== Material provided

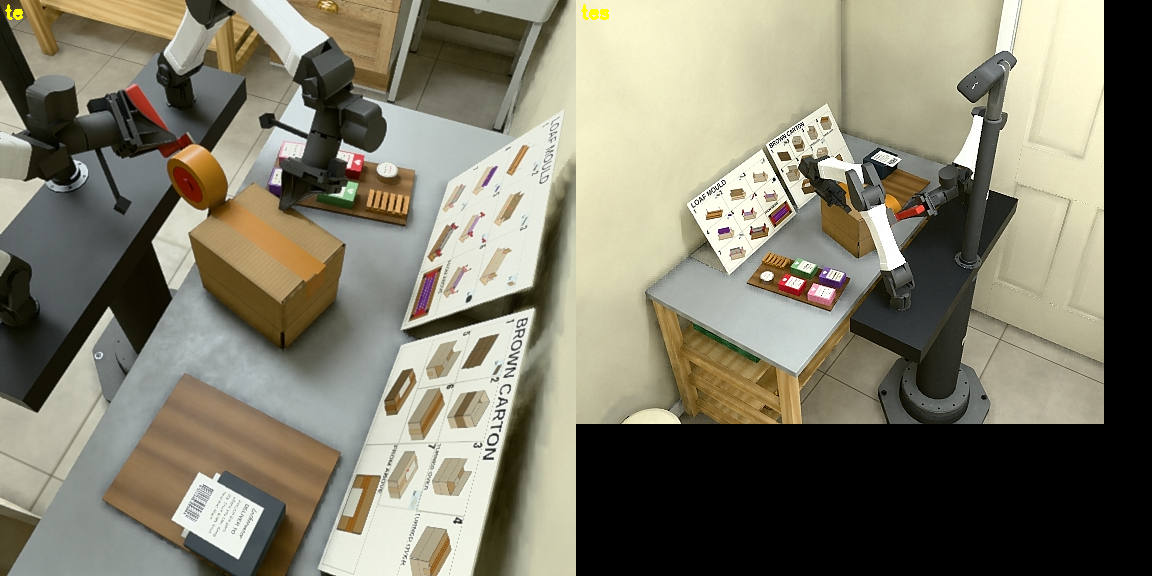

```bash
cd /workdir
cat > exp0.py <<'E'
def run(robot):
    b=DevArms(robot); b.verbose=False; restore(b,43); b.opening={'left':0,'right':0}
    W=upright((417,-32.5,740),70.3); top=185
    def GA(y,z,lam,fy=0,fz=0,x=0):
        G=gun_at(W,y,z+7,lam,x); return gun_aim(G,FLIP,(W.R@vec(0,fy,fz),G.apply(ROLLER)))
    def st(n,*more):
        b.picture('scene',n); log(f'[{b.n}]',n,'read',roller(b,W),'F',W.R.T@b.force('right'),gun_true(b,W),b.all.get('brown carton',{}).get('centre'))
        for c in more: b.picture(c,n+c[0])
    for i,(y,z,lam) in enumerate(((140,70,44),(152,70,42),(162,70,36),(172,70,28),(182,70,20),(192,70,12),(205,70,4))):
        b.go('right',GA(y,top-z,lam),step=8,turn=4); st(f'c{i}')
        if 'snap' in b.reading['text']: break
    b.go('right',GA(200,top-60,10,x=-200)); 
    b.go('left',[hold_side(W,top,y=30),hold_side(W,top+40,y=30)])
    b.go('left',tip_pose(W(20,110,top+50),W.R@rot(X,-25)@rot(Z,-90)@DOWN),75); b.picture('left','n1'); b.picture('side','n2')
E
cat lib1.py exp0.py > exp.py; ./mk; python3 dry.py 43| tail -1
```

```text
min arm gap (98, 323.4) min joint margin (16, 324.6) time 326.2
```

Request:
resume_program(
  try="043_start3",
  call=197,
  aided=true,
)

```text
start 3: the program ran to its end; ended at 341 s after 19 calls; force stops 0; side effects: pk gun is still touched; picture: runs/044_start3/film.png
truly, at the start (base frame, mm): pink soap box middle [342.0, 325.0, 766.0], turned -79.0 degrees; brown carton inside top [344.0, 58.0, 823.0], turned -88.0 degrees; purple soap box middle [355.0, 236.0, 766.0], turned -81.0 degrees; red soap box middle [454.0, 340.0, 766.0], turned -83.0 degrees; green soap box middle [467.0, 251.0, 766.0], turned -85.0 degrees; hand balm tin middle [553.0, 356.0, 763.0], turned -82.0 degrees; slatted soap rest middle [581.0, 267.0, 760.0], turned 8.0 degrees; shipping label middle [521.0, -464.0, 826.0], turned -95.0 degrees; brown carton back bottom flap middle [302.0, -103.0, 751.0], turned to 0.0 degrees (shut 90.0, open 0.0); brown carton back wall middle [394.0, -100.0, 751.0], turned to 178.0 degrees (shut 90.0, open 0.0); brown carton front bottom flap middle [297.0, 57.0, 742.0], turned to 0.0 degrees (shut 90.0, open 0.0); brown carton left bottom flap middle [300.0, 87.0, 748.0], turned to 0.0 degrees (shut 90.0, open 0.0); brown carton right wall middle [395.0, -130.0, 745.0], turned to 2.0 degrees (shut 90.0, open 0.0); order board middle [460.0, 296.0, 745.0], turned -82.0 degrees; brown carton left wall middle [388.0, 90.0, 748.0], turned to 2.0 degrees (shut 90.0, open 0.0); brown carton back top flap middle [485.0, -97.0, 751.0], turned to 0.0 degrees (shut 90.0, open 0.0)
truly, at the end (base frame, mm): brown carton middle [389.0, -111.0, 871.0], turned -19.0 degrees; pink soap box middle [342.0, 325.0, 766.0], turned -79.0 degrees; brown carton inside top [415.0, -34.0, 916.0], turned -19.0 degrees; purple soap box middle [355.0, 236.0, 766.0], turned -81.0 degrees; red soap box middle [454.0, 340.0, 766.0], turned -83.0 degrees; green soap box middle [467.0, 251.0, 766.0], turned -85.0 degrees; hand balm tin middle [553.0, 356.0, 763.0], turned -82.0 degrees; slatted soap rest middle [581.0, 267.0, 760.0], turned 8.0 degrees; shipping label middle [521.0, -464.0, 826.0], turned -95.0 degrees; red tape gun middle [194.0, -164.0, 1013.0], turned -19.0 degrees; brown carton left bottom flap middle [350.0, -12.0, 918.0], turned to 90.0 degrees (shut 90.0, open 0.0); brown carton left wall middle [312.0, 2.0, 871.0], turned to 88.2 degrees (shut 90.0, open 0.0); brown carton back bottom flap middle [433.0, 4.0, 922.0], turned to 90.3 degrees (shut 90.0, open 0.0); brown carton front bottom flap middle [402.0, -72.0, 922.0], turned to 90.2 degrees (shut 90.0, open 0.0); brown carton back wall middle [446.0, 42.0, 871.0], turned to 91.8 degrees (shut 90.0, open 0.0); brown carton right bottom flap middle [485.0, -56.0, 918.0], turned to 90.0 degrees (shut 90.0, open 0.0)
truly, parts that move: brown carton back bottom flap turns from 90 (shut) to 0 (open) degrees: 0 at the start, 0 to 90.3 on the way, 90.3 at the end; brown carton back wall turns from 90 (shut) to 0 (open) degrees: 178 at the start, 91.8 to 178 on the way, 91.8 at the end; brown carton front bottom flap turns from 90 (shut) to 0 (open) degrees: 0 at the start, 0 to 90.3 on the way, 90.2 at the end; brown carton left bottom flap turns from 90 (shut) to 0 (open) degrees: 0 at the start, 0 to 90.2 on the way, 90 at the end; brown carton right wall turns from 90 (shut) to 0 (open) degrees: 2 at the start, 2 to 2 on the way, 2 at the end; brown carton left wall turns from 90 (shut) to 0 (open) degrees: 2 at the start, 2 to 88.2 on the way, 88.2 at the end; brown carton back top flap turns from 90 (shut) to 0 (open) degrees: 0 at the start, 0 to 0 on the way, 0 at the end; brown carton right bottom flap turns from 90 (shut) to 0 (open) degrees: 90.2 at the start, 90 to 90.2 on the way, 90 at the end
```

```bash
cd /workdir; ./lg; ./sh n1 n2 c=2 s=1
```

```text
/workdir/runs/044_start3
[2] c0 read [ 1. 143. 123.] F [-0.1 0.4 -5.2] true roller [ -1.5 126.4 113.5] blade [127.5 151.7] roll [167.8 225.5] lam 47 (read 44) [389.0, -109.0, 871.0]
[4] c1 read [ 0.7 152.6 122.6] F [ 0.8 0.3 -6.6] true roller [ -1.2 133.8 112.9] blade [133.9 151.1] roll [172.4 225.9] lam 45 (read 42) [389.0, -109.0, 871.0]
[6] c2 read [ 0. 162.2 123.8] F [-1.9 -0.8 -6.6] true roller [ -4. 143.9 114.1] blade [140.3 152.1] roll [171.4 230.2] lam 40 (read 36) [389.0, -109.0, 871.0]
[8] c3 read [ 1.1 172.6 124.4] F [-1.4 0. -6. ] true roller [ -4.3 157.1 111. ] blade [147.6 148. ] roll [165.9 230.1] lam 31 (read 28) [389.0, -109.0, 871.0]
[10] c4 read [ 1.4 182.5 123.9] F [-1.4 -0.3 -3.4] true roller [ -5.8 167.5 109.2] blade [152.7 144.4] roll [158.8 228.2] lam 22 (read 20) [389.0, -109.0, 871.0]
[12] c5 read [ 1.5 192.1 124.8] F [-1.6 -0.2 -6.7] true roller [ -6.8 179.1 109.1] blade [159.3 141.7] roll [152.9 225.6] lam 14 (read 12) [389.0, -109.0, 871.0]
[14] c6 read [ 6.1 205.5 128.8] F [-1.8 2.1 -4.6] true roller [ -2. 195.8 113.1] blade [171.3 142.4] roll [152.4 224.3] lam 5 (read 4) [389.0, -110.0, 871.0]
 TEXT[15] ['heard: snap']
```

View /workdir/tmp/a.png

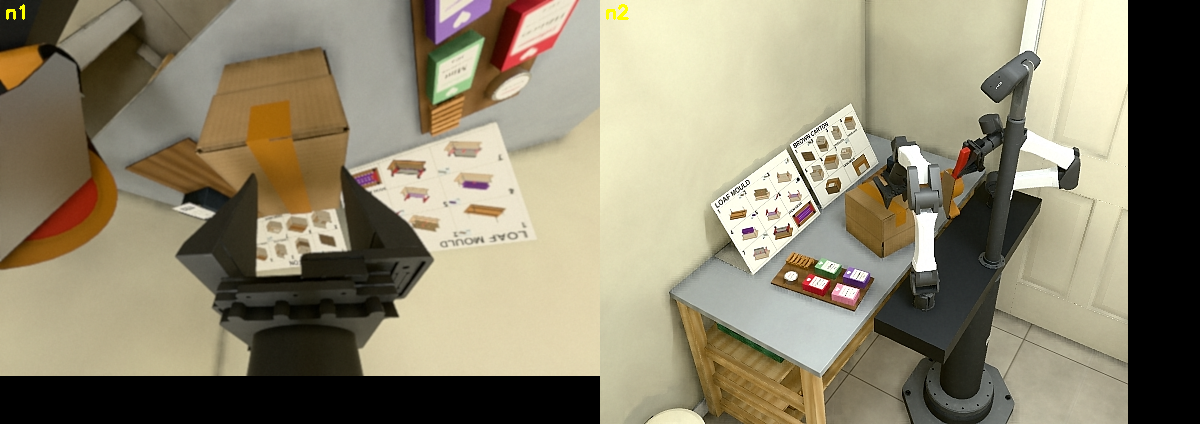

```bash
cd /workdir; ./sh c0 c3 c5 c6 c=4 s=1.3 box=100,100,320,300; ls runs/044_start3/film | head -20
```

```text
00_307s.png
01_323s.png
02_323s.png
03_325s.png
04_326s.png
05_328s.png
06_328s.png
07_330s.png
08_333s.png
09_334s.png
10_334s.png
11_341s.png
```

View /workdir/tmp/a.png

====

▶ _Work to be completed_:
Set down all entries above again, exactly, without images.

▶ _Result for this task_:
```bash
cd /workdir
cat > exp0.py <<'E'
def run(robot):
    b=DevArms(robot); b.verbose=False; restore(b,43); b.opening={'left':0,'right':0}
    W=upright((417,-32.5,740),70.3); top=185
    def GA(y,z,lam,fy=0,fz=0,x=0):
        G=gun_at(W,y,z+7,lam,x); return gun_aim(G,FLIP,(W.R@vec(0,fy,fz),G.apply(ROLLER)))
    def st(n,*more):
        b.picture('scene',n); log(f'[{b.n}]',n,'read',roller(b,W),'F',W.R.T@b.force('right'),gun_true(b,W),b.all.get('brown carton',{}).get('centre'))
        for c in more: b.picture(c,n+c[0])
    for i,(y,z,lam) in enumerate(((140,70,44),(152,70,42),(162,70,36),(172,70,28),(182,70,20),(192,70,12),(205,70,4))):
        b.go('right',GA(y,top-z,lam),step=8,turn=4); st(f'c{i}')
        if 'snap' in b.reading['text']: break
    b.go('right',GA(200,top-60,10,x=-200)); 
    b.go('left',[hold_side(W,top,y=30),hold_side(W,top+40,y=30)])
    b.go('left',tip_pose(W(20,110,top+50),W.R@rot(X,-25)@rot(Z,-90)@DOWN),75); b.picture('left','n1'); b.picture('side','n2')
E
cat lib1.py exp0.py > exp.py; ./mk; python3 dry.py 43| tail -1
```

```text
min arm gap (98, 323.4) min joint margin (16, 324.6) time 326.2
```

Request:
resume_program(
  try="043_start3",
  call=197,
  aided=true,
)

```text
start 3: the program ran to its end; ended at 341 s after 19 calls; force stops 0; side effects: pk gun is still touched; picture: runs/044_start3/film.png
truly, at the start (base frame, mm): pink soap box middle [342.0, 325.0, 766.0], turned -79.0 degrees; brown carton inside top [344.0, 58.0, 823.0], turned -88.0 degrees; purple soap box middle [355.0, 236.0, 766.0], turned -81.0 degrees; red soap box middle [454.0, 340.0, 766.0], turned -83.0 degrees; green soap box middle [467.0, 251.0, 766.0], turned -85.0 degrees; hand balm tin middle [553.0, 356.0, 763.0], turned -82.0 degrees; slatted soap rest middle [581.0, 267.0, 760.0], turned 8.0 degrees; shipping label middle [521.0, -464.0, 826.0], turned -95.0 degrees; brown carton back bottom flap middle [302.0, -103.0, 751.0], turned to 0.0 degrees (shut 90.0, open 0.0); brown carton back wall middle [394.0, -100.0, 751.0], turned to 178.0 degrees (shut 90.0, open 0.0); brown carton front bottom flap middle [297.0, 57.0, 742.0], turned to 0.0 degrees (shut 90.0, open 0.0); brown carton left bottom flap middle [300.0, 87.0, 748.0], turned to 0.0 degrees (shut 90.0, open 0.0); brown carton right wall middle [395.0, -130.0, 745.0], turned to 2.0 degrees (shut 90.0, open 0.0); order board middle [460.0, 296.0, 745.0], turned -82.0 degrees; brown carton left wall middle [388.0, 90.0, 748.0], turned to 2.0 degrees (shut 90.0, open 0.0); brown carton back top flap middle [485.0, -97.0, 751.0], turned to 0.0 degrees (shut 90.0, open 0.0)
truly, at the end (base frame, mm): brown carton middle [389.0, -111.0, 871.0], turned -19.0 degrees; pink soap box middle [342.0, 325.0, 766.0], turned -79.0 degrees; brown carton inside top [415.0, -34.0, 916.0], turned -19.0 degrees; purple soap box middle [355.0, 236.0, 766.0], turned -81.0 degrees; red soap box middle [454.0, 340.0, 766.0], turned -83.0 degrees; green soap box middle [467.0, 251.0, 766.0], turned -85.0 degrees; hand balm tin middle [553.0, 356.0, 763.0], turned -82.0 degrees; slatted soap rest middle [581.0, 267.0, 760.0], turned 8.0 degrees; shipping label middle [521.0, -464.0, 826.0], turned -95.0 degrees; red tape gun middle [194.0, -164.0, 1013.0], turned -19.0 degrees; brown carton left bottom flap middle [350.0, -12.0, 918.0], turned to 90.0 degrees (shut 90.0, open 0.0); brown carton left wall middle [312.0, 2.0, 871.0], turned to 88.2 degrees (shut 90.0, open 0.0); brown carton back bottom flap middle [433.0, 4.0, 922.0], turned to 90.3 degrees (shut 90.0, open 0.0); brown carton front bottom flap middle [402.0, -72.0, 922.0], turned to 90.2 degrees (shut 90.0, open 0.0); brown carton back wall middle [446.0, 42.0, 871.0], turned to 91.8 degrees (shut 90.0, open 0.0); brown carton right bottom flap middle [485.0, -56.0, 918.0], turned to 90.0 degrees (shut 90.0, open 0.0)
truly, parts that move: brown carton back bottom flap turns from 90 (shut) to 0 (open) degrees: 0 at the start, 0 to 90.3 on the way, 90.3 at the end; brown carton back wall turns from 90 (shut) to 0 (open) degrees: 178 at the start, 91.8 to 178 on the way, 91.8 at the end; brown carton front bottom flap turns from 90 (shut) to 0 (open) degrees: 0 at the start, 0 to 90.3 on the way, 90.2 at the end; brown carton left bottom flap turns from 90 (shut) to 0 (open) degrees: 0 at the start, 0 to 90.2 on the way, 90 at the end; brown carton right wall turns from 90 (shut) to 0 (open) degrees: 2 at the start, 2 to 2 on the way, 2 at the end; brown carton left wall turns from 90 (shut) to 0 (open) degrees: 2 at the start, 2 to 88.2 on the way, 88.2 at the end; brown carton back top flap turns from 90 (shut) to 0 (open) degrees: 0 at the start, 0 to 0 on the way, 0 at the end; brown carton right bottom flap turns from 90 (shut) to 0 (open) degrees: 90.2 at the start, 90 to 90.2 on the way, 90 at the end
```

```bash
cd /workdir; ./lg; ./sh n1 n2 c=2 s=1
```

```text
/workdir/runs/044_start3
[2] c0 read [ 1. 143. 123.] F [-0.1 0.4 -5.2] true roller [ -1.5 126.4 113.5] blade [127.5 151.7] roll [167.8 225.5] lam 47 (read 44) [389.0, -109.0, 871.0]
[4] c1 read [ 0.7 152.6 122.6] F [ 0.8 0.3 -6.6] true roller [ -1.2 133.8 112.9] blade [133.9 151.1] roll [172.4 225.9] lam 45 (read 42) [389.0, -109.0, 871.0]
[6] c2 read [ 0. 162.2 123.8] F [-1.9 -0.8 -6.6] true roller [ -4. 143.9 114.1] blade [140.3 152.1] roll [171.4 230.2] lam 40 (read 36) [389.0, -109.0, 871.0]
[8] c3 read [ 1.1 172.6 124.4] F [-1.4 0. -6. ] true roller [ -4.3 157.1 111. ] blade [147.6 148. ] roll [165.9 230.1] lam 31 (read 28) [389.0, -109.0, 871.0]
[10] c4 read [ 1.4 182.5 123.9] F [-1.4 -0.3 -3.4] true roller [ -5.8 167.5 109.2] blade [152.7 144.4] roll [158.8 228.2] lam 22 (read 20) [389.0, -109.0, 871.0]
[12] c5 read [ 1.5 192.1 124.8] F [-1.6 -0.2 -6.7] true roller [ -6.8 179.1 109.1] blade [159.3 141.7] roll [152.9 225.6] lam 14 (read 12) [389.0, -109.0, 871.0]
[14] c6 read [ 6.1 205.5 128.8] F [-1.8 2.1 -4.6] true roller [ -2. 195.8 113.1] blade [171.3 142.4] roll [152.4 224.3] lam 5 (read 4) [389.0, -110.0, 871.0]
 TEXT[15] ['heard: snap']
```

View /workdir/tmp/a.png


```bash
cd /workdir; ./sh c0 c3 c5 c6 c=4 s=1.3 box=100,100,320,300; ls runs/044_start3/film | head -20
```

```text
00_307s.png
01_323s.png
02_323s.png
03_325s.png
04_326s.png
05_328s.png
06_328s.png
07_330s.png
08_333s.png
09_334s.png
10_334s.png
11_341s.png
```

View /workdir/tmp/a.png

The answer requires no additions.